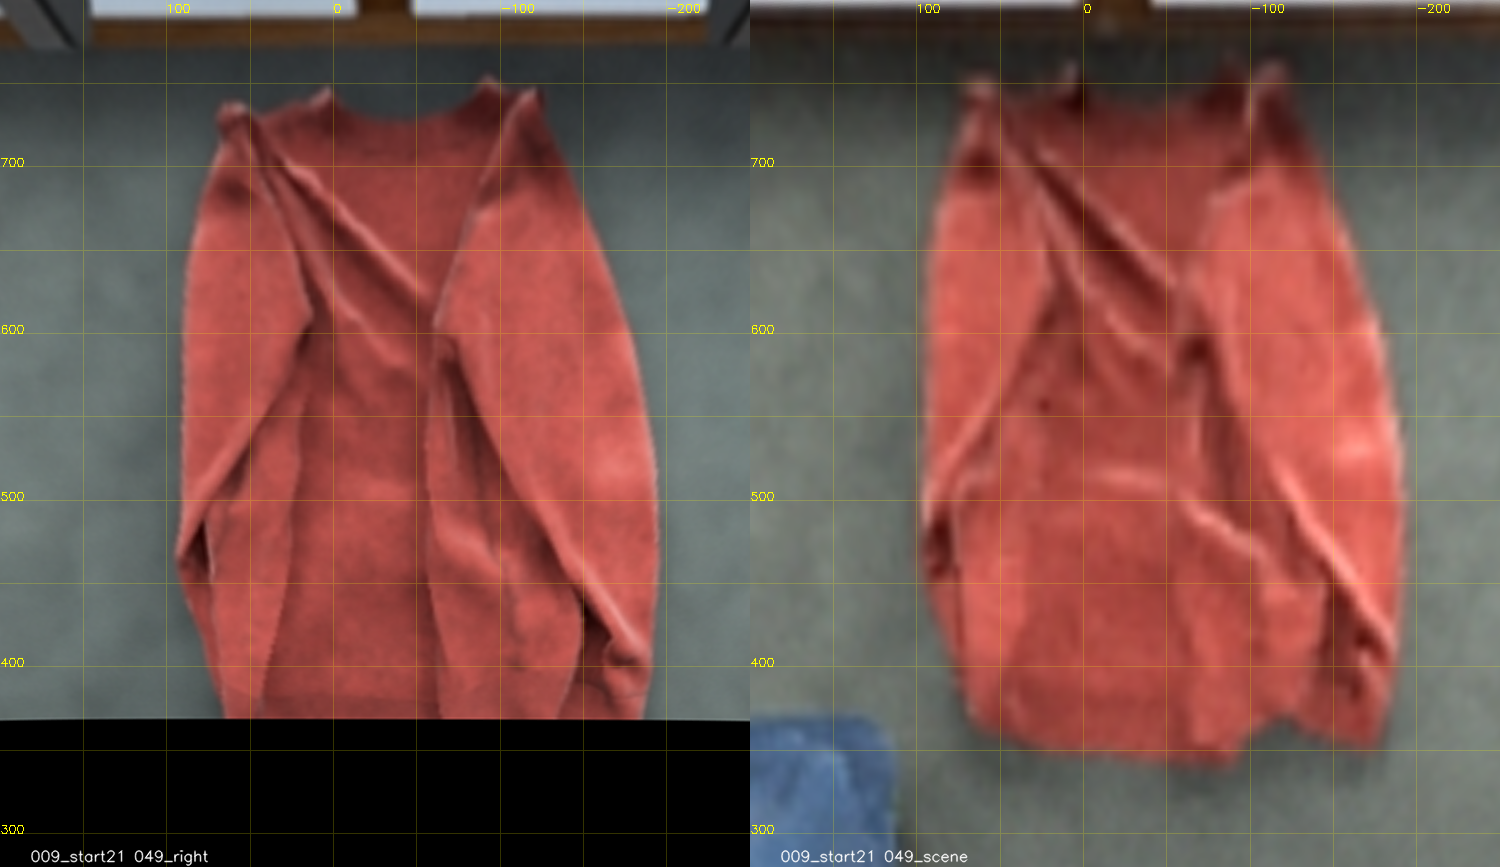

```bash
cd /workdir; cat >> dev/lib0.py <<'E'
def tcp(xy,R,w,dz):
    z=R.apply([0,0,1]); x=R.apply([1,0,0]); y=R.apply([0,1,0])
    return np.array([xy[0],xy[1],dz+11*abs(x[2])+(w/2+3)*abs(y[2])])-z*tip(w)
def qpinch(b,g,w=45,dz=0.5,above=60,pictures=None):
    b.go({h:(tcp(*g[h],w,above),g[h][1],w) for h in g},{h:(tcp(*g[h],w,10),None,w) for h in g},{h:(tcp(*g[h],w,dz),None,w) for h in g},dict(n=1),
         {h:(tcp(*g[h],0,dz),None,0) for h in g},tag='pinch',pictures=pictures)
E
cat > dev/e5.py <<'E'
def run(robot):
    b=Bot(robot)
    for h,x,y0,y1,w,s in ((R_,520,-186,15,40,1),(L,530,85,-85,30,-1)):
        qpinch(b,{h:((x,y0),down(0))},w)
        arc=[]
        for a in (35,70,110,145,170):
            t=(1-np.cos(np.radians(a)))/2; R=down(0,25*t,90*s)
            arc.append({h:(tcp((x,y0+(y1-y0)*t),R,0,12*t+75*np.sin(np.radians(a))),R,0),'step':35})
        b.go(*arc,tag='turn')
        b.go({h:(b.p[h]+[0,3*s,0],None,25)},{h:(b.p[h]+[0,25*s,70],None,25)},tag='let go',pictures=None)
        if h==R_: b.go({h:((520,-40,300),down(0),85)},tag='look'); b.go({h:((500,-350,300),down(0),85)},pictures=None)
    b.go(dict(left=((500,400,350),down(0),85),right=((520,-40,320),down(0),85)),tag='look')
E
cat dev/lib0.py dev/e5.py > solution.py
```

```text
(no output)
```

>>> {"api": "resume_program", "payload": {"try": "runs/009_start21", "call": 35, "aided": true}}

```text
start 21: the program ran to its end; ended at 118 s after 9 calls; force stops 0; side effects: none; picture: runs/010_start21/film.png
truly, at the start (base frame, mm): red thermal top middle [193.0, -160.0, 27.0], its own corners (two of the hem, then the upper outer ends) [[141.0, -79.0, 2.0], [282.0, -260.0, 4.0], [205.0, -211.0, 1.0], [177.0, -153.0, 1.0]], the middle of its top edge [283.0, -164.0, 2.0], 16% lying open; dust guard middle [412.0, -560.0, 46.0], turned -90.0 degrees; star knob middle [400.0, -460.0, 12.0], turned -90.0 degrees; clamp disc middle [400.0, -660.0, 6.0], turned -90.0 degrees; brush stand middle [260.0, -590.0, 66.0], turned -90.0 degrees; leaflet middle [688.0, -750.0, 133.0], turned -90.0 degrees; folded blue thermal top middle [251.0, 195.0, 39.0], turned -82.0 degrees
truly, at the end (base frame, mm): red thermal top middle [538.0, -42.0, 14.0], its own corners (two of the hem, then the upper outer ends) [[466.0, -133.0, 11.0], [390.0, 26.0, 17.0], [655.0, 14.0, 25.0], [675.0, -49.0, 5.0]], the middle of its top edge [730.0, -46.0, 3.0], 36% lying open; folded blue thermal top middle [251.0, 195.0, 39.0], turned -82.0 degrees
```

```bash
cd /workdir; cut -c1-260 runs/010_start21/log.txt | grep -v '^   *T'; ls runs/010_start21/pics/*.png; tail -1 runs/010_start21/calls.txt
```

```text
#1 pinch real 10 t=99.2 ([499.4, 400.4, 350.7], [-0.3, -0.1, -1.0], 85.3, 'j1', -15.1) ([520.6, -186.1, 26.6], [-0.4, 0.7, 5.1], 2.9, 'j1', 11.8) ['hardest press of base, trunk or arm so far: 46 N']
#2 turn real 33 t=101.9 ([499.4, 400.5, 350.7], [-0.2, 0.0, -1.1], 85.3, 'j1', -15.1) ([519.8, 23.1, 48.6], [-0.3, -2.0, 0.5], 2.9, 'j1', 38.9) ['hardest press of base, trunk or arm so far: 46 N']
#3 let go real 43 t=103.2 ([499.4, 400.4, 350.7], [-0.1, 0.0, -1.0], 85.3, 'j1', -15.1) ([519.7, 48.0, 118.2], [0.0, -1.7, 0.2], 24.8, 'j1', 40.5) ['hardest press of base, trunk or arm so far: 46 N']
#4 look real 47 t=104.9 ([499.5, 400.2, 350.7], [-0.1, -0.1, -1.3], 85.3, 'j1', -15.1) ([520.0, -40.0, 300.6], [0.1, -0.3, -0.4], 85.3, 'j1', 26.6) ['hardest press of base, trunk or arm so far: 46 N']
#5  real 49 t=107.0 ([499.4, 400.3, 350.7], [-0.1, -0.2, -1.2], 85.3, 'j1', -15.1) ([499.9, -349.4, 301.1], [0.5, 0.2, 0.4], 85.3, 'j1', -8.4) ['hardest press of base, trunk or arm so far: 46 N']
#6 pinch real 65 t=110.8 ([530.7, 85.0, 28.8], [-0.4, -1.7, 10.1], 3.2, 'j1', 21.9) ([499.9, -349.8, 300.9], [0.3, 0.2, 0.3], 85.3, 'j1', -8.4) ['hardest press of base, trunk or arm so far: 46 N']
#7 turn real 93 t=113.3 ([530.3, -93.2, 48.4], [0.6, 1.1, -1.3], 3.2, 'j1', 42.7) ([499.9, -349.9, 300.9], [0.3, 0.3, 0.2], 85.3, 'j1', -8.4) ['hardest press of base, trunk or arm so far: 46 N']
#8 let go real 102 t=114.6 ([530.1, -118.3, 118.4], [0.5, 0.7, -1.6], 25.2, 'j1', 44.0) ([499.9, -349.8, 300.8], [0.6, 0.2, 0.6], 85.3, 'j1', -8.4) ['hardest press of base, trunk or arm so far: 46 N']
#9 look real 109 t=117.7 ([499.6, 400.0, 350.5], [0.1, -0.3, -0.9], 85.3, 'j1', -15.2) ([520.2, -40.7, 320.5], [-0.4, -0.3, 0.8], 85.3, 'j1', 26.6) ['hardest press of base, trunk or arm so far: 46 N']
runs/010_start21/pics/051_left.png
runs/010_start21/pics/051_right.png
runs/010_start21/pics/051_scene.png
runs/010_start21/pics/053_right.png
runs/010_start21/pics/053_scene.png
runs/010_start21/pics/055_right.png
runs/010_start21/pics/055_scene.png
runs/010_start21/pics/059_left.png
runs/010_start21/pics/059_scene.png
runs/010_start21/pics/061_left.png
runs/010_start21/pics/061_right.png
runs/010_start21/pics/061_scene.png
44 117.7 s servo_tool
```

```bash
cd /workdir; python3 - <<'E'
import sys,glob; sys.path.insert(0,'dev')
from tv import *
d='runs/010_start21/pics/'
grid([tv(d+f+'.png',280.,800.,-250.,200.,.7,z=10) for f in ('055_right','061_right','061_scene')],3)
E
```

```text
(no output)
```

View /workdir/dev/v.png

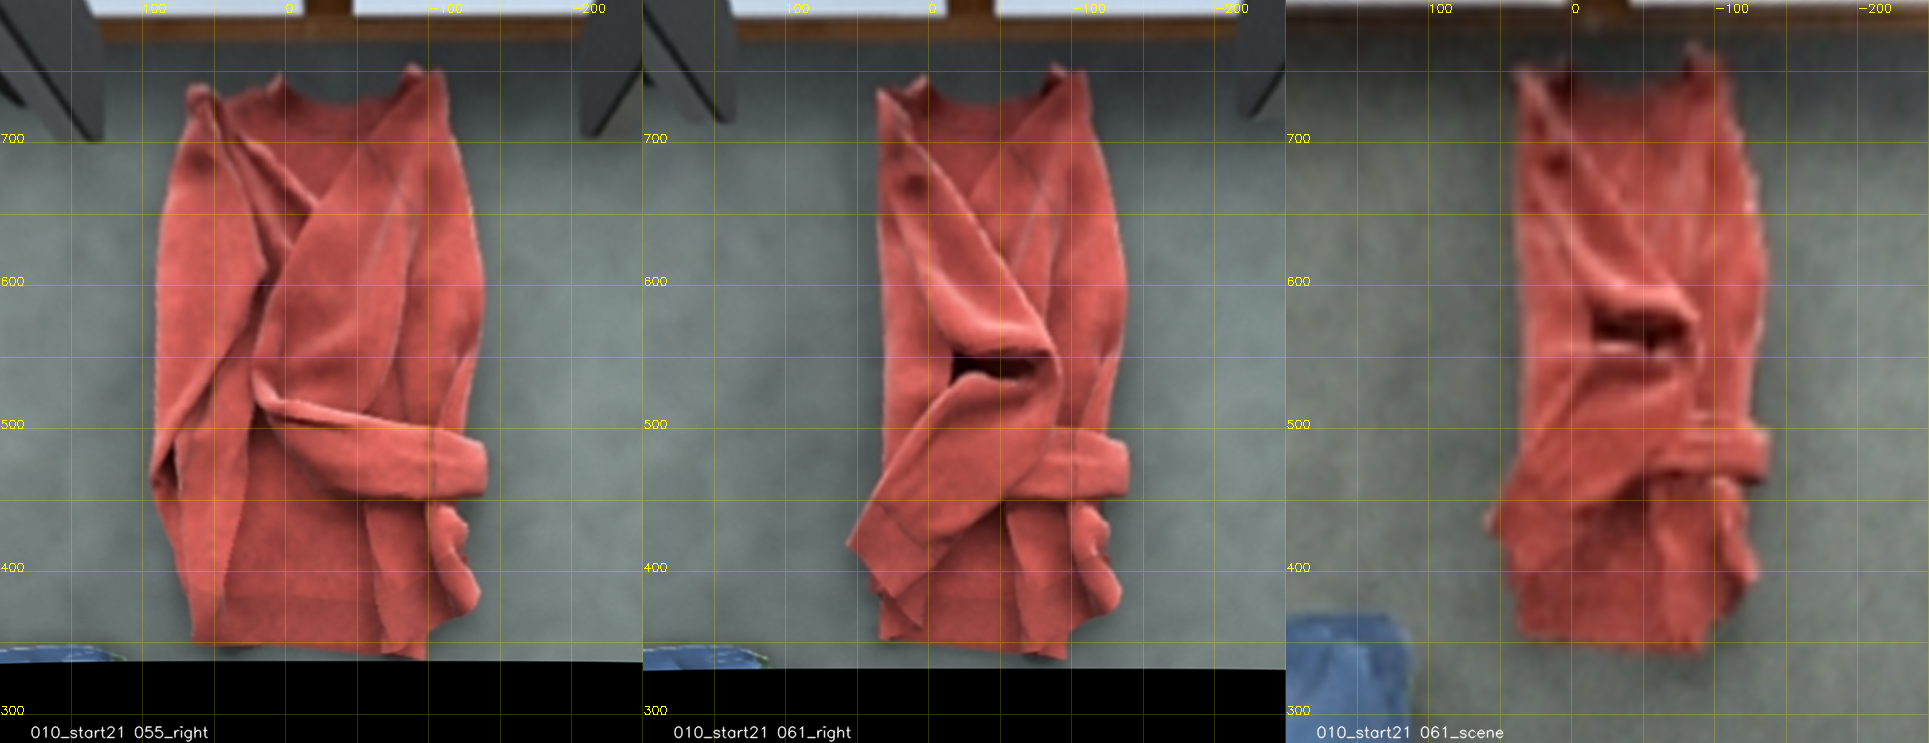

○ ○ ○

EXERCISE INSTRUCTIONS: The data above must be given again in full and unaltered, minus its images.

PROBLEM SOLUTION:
```bash
cd /workdir; cat >> dev/lib0.py <<'E'
def tcp(xy,R,w,dz):
    z=R.apply([0,0,1]); x=R.apply([1,0,0]); y=R.apply([0,1,0])
    return np.array([xy[0],xy[1],dz+11*abs(x[2])+(w/2+3)*abs(y[2])])-z*tip(w)
def qpinch(b,g,w=45,dz=0.5,above=60,pictures=None):
    b.go({h:(tcp(*g[h],w,above),g[h][1],w) for h in g},{h:(tcp(*g[h],w,10),None,w) for h in g},{h:(tcp(*g[h],w,dz),None,w) for h in g},dict(n=1),
         {h:(tcp(*g[h],0,dz),None,0) for h in g},tag='pinch',pictures=pictures)
E
cat > dev/e5.py <<'E'
def run(robot):
    b=Bot(robot)
    for h,x,y0,y1,w,s in ((R_,520,-186,15,40,1),(L,530,85,-85,30,-1)):
        qpinch(b,{h:((x,y0),down(0))},w)
        arc=[]
        for a in (35,70,110,145,170):
            t=(1-np.cos(np.radians(a)))/2; R=down(0,25*t,90*s)
            arc.append({h:(tcp((x,y0+(y1-y0)*t),R,0,12*t+75*np.sin(np.radians(a))),R,0),'step':35})
        b.go(*arc,tag='turn')
        b.go({h:(b.p[h]+[0,3*s,0],None,25)},{h:(b.p[h]+[0,25*s,70],None,25)},tag='let go',pictures=None)
        if h==R_: b.go({h:((520,-40,300),down(0),85)},tag='look'); b.go({h:((500,-350,300),down(0),85)},pictures=None)
    b.go(dict(left=((500,400,350),down(0),85),right=((520,-40,320),down(0),85)),tag='look')
E
cat dev/lib0.py dev/e5.py > solution.py
```

```text
(no output)
```

>>> {"api": "resume_program", "payload": {"try": "runs/009_start21", "call": 35, "aided": true}}

```text
start 21: the program ran to its end; ended at 118 s after 9 calls; force stops 0; side effects: none; picture: runs/010_start21/film.png
truly, at the start (base frame, mm): red thermal top middle [193.0, -160.0, 27.0], its own corners (two of the hem, then the upper outer ends) [[141.0, -79.0, 2.0], [282.0, -260.0, 4.0], [205.0, -211.0, 1.0], [177.0, -153.0, 1.0]], the middle of its top edge [283.0, -164.0, 2.0], 16% lying open; dust guard middle [412.0, -560.0, 46.0], turned -90.0 degrees; star knob middle [400.0, -460.0, 12.0], turned -90.0 degrees; clamp disc middle [400.0, -660.0, 6.0], turned -90.0 degrees; brush stand middle [260.0, -590.0, 66.0], turned -90.0 degrees; leaflet middle [688.0, -750.0, 133.0], turned -90.0 degrees; folded blue thermal top middle [251.0, 195.0, 39.0], turned -82.0 degrees
truly, at the end (base frame, mm): red thermal top middle [538.0, -42.0, 14.0], its own corners (two of the hem, then the upper outer ends) [[466.0, -133.0, 11.0], [390.0, 26.0, 17.0], [655.0, 14.0, 25.0], [675.0, -49.0, 5.0]], the middle of its top edge [730.0, -46.0, 3.0], 36% lying open; folded blue thermal top middle [251.0, 195.0, 39.0], turned -82.0 degrees
```

```bash
cd /workdir; cut -c1-260 runs/010_start21/log.txt | grep -v '^   *T'; ls runs/010_start21/pics/*.png; tail -1 runs/010_start21/calls.txt
```

```text
#1 pinch real 10 t=99.2 ([499.4, 400.4, 350.7], [-0.3, -0.1, -1.0], 85.3, 'j1', -15.1) ([520.6, -186.1, 26.6], [-0.4, 0.7, 5.1], 2.9, 'j1', 11.8) ['hardest press of base, trunk or arm so far: 46 N']
#2 turn real 33 t=101.9 ([499.4, 400.5, 350.7], [-0.2, 0.0, -1.1], 85.3, 'j1', -15.1) ([519.8, 23.1, 48.6], [-0.3, -2.0, 0.5], 2.9, 'j1', 38.9) ['hardest press of base, trunk or arm so far: 46 N']
#3 let go real 43 t=103.2 ([499.4, 400.4, 350.7], [-0.1, 0.0, -1.0], 85.3, 'j1', -15.1) ([519.7, 48.0, 118.2], [0.0, -1.7, 0.2], 24.8, 'j1', 40.5) ['hardest press of base, trunk or arm so far: 46 N']
#4 look real 47 t=104.9 ([499.5, 400.2, 350.7], [-0.1, -0.1, -1.3], 85.3, 'j1', -15.1) ([520.0, -40.0, 300.6], [0.1, -0.3, -0.4], 85.3, 'j1', 26.6) ['hardest press of base, trunk or arm so far: 46 N']
#5  real 49 t=107.0 ([499.4, 400.3, 350.7], [-0.1, -0.2, -1.2], 85.3, 'j1', -15.1) ([499.9, -349.4, 301.1], [0.5, 0.2, 0.4], 85.3, 'j1', -8.4) ['hardest press of base, trunk or arm so far: 46 N']
#6 pinch real 65 t=110.8 ([530.7, 85.0, 28.8], [-0.4, -1.7, 10.1], 3.2, 'j1', 21.9) ([499.9, -349.8, 300.9], [0.3, 0.2, 0.3], 85.3, 'j1', -8.4) ['hardest press of base, trunk or arm so far: 46 N']
#7 turn real 93 t=113.3 ([530.3, -93.2, 48.4], [0.6, 1.1, -1.3], 3.2, 'j1', 42.7) ([499.9, -349.9, 300.9], [0.3, 0.3, 0.2], 85.3, 'j1', -8.4) ['hardest press of base, trunk or arm so far: 46 N']
#8 let go real 102 t=114.6 ([530.1, -118.3, 118.4], [0.5, 0.7, -1.6], 25.2, 'j1', 44.0) ([499.9, -349.8, 300.8], [0.6, 0.2, 0.6], 85.3, 'j1', -8.4) ['hardest press of base, trunk or arm so far: 46 N']
#9 look real 109 t=117.7 ([499.6, 400.0, 350.5], [0.1, -0.3, -0.9], 85.3, 'j1', -15.2) ([520.2, -40.7, 320.5], [-0.4, -0.3, 0.8], 85.3, 'j1', 26.6) ['hardest press of base, trunk or arm so far: 46 N']
runs/010_start21/pics/051_left.png
runs/010_start21/pics/051_right.png
runs/010_start21/pics/051_scene.png
runs/010_start21/pics/053_right.png
runs/010_start21/pics/053_scene.png
runs/010_start21/pics/055_right.png
runs/010_start21/pics/055_scene.png
runs/010_start21/pics/059_left.png
runs/010_start21/pics/059_scene.png
runs/010_start21/pics/061_left.png
runs/010_start21/pics/061_right.png
runs/010_start21/pics/061_scene.png
44 117.7 s servo_tool
```

```bash
cd /workdir; python3 - <<'E'
import sys,glob; sys.path.insert(0,'dev')
from tv import *
d='runs/010_start21/pics/'
grid([tv(d+f+'.png',280.,800.,-250.,200.,.7,z=10) for f in ('055_right','061_right','061_scene')],3)
E
```

```text
(no output)
```

View /workdir/dev/v.png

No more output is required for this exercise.